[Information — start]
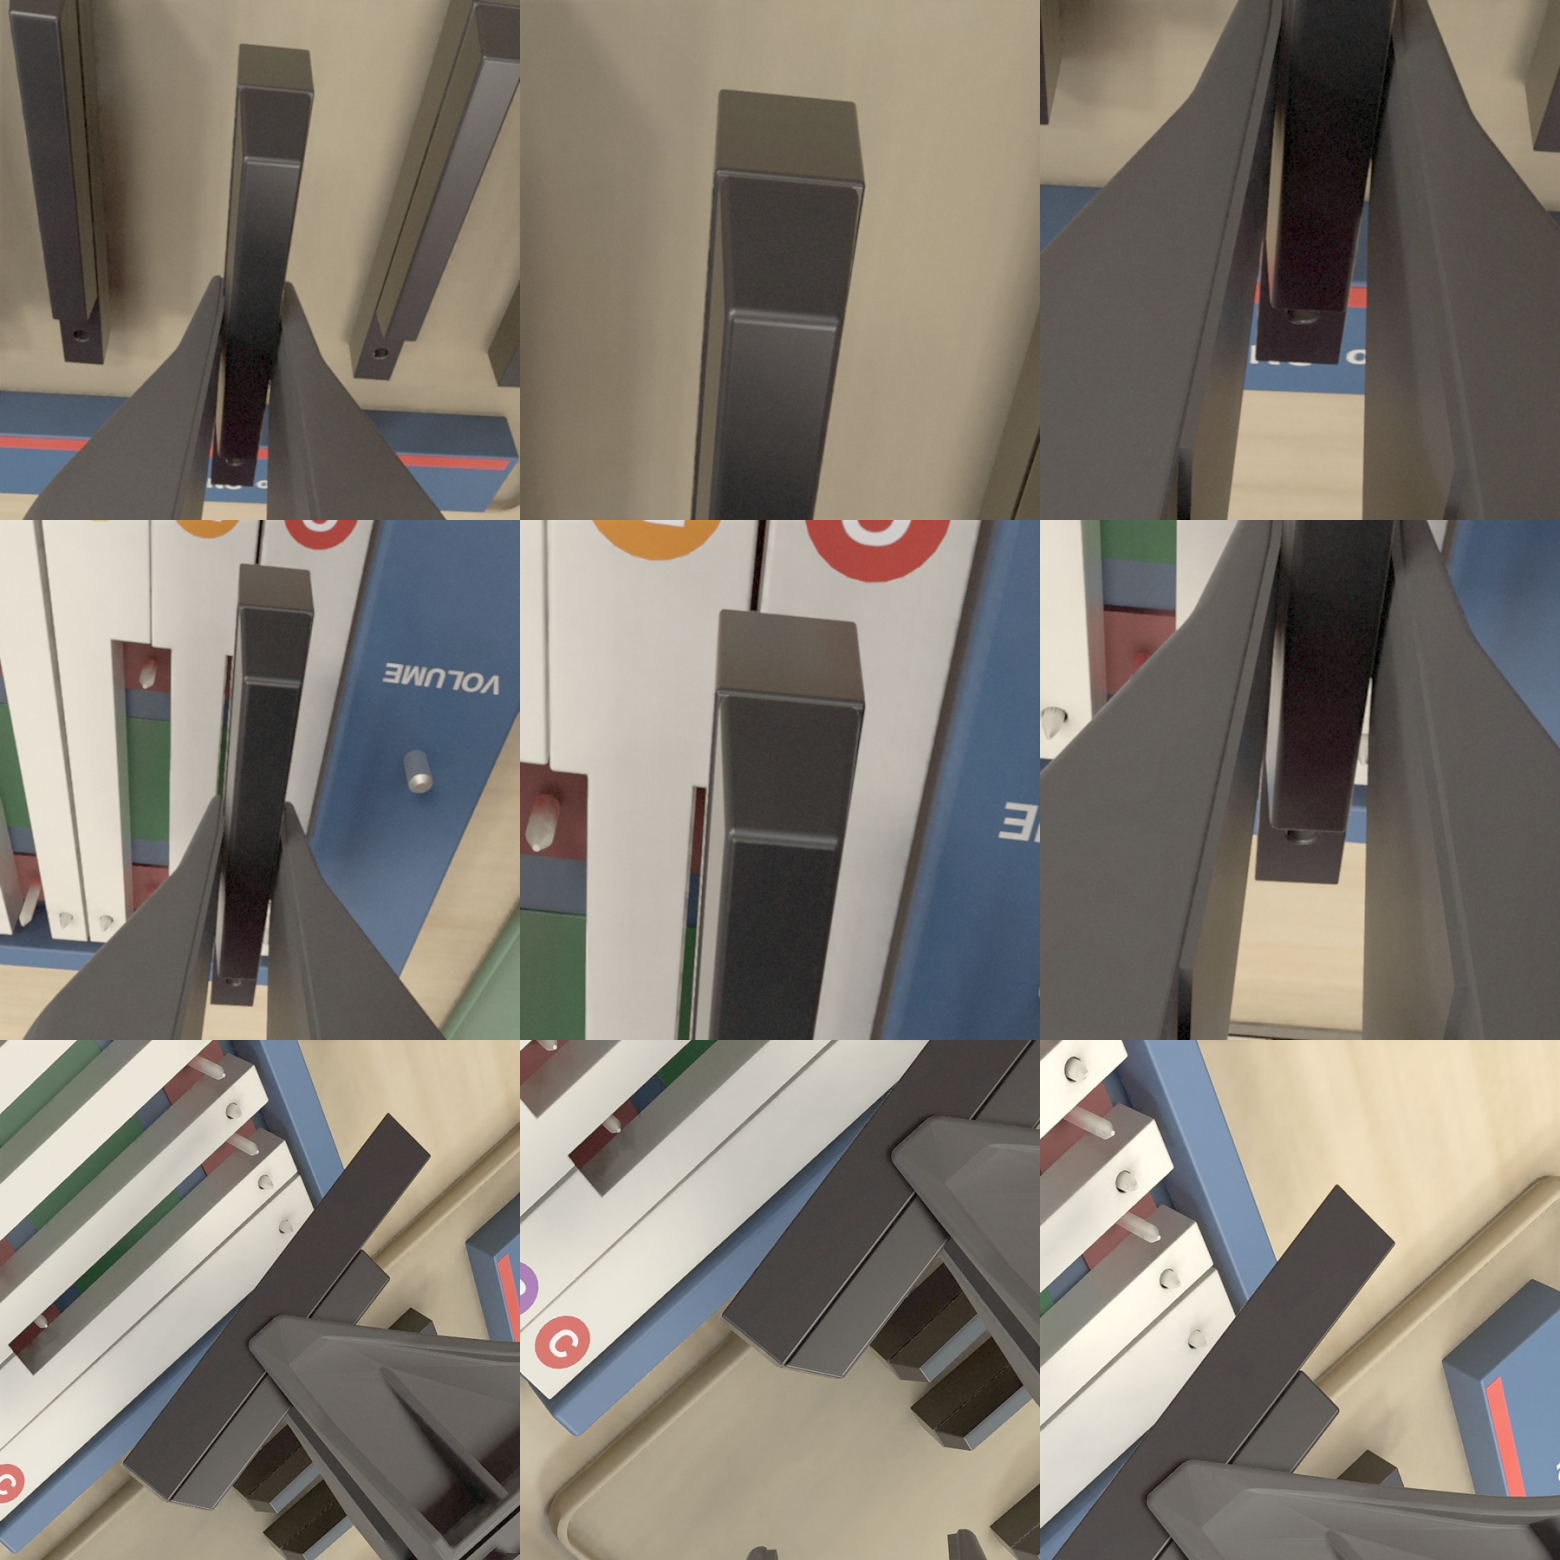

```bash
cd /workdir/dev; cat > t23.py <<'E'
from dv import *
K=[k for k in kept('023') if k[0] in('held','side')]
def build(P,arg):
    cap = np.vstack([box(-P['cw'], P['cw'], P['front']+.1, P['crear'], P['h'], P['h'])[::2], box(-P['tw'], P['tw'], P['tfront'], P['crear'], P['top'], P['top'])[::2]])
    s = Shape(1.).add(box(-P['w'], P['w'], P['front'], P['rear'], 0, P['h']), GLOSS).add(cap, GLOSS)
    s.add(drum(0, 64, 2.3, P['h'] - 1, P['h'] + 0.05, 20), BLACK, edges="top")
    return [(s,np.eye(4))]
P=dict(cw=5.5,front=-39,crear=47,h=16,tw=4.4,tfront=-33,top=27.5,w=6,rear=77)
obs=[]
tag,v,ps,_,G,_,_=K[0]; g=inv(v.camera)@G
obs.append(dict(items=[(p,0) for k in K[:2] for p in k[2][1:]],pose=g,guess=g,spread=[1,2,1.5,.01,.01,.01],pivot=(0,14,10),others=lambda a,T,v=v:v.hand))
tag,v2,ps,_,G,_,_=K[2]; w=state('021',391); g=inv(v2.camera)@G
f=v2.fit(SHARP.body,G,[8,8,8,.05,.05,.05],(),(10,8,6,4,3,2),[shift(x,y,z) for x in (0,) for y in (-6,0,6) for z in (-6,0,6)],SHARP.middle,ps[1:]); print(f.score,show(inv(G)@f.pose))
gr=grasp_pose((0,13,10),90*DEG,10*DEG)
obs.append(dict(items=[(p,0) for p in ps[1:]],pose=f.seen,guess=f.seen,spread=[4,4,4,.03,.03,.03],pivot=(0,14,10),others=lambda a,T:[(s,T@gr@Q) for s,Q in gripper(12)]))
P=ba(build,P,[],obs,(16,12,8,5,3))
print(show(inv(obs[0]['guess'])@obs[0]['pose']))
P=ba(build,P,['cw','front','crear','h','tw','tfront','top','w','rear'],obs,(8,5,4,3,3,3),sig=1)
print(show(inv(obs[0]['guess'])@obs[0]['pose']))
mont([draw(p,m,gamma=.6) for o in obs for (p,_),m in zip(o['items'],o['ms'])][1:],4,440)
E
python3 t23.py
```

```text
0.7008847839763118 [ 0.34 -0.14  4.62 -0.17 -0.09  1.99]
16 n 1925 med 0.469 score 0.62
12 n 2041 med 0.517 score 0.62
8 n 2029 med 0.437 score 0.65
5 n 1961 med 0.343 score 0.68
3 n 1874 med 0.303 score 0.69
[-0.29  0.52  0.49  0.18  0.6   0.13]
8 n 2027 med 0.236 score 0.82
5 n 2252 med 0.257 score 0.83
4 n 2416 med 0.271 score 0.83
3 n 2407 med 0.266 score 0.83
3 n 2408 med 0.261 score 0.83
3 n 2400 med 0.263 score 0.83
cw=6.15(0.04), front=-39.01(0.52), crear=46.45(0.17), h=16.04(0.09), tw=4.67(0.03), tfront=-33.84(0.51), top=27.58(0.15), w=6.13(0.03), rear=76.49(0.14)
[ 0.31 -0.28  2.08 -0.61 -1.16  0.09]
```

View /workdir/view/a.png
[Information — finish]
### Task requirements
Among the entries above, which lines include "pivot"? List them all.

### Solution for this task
obs.append(dict(items=[(p,0) for k in K[:2] for p in k[2][1:]],pose=g,guess=g,spread=[1,2,1.5,.01,.01,.01],pivot=(0,14,10),others=lambda a,T,v=v:v.hand))
obs.append(dict(items=[(p,0) for p in ps[1:]],pose=f.seen,guess=f.seen,spread=[4,4,4,.03,.03,.03],pivot=(0,14,10),others=lambda a,T:[(s,T@gr@Q) for s,Q in gripper(12)]))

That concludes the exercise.